Schulcampus Hanhoopsfeld, Hamburg
Inmitten einer weitläufigen Parklandschaft führten AllesWirdGut Architekten und DnD Landschaftsplanung zwei Schulen zu einem gemeinsamen Campus zusammen. Sie erweitern damit das Standardraumprogramm um ein differenziertes Freiraumangebot, das den unterschiedlichen Altersstufen und Kommunikationsbedürfnissen gerecht wird.
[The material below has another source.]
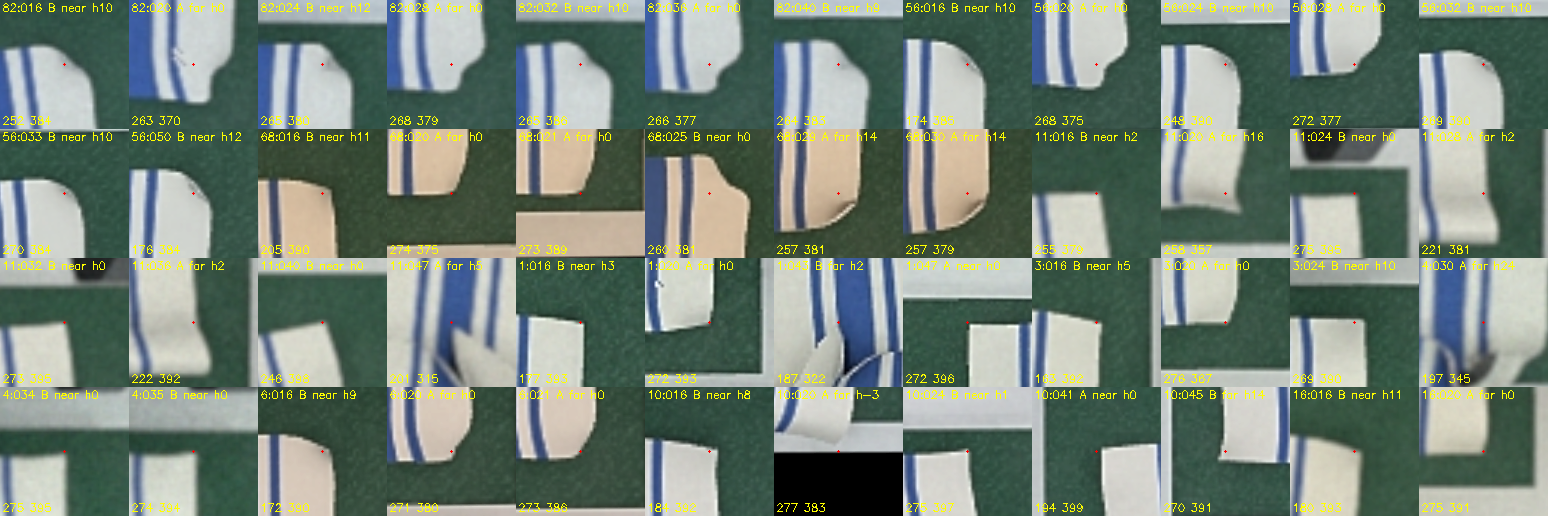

Die Lessing Stadtteilschule und das Alexander-von-Humboldt-Gymnasium liegen inmitten eines durchgrünten Wohngebiets am südlichen Ortsrand von Hamburg-Harburg, eingebettet in ein parkähnliches Grundstück. Bis 2013 hatten die beiden Schulen wenig Berührungspunkte und insbesondere die barackenartigen Gebäude der Stadtteilschule waren heruntergekommen und verlangten dringend nach Erneuerung. Hierzu lobte die Bauherrin, die GMH Gebäudemanagement Hamburg GmbH, einen europaweiten Wettbewerb aus, den das Architekturbüro AllesWirdGut gemeinsam mit DnD Landschaftsplanung, beide aus Wien, für sich entscheiden konnten. Die zentrale Aufgabe lautete, die beiden Schulen besser miteinander und auf dem bestehenden Gelände zu vernetzen. Die bewegte Topografie des Grundstücks sowie der alte Baumbestand sollten soweit wie möglich erhalten bleiben, ebenso die Bestandsbauten des Gymnasiums. Zur besseren Verbindung der beiden Schultypen wünschte die Bauherrin ein sogenanntes Verbundgebäude zu errichten, in dem gemeinschaftlich zu nutzende Räume, wie die Aula, eine Mensa, Probe- und Musikräume sowie eine Theaterbühne untergebracht werden sollten. Darüber hinaus sahen die Wettbewerbsvorgaben ein klassisches Raumprogramm vor, das in einem zweiten Baukörper Platz finden sollte. Als drittes Gebäude sollte eine neue Sporthalle entstehen.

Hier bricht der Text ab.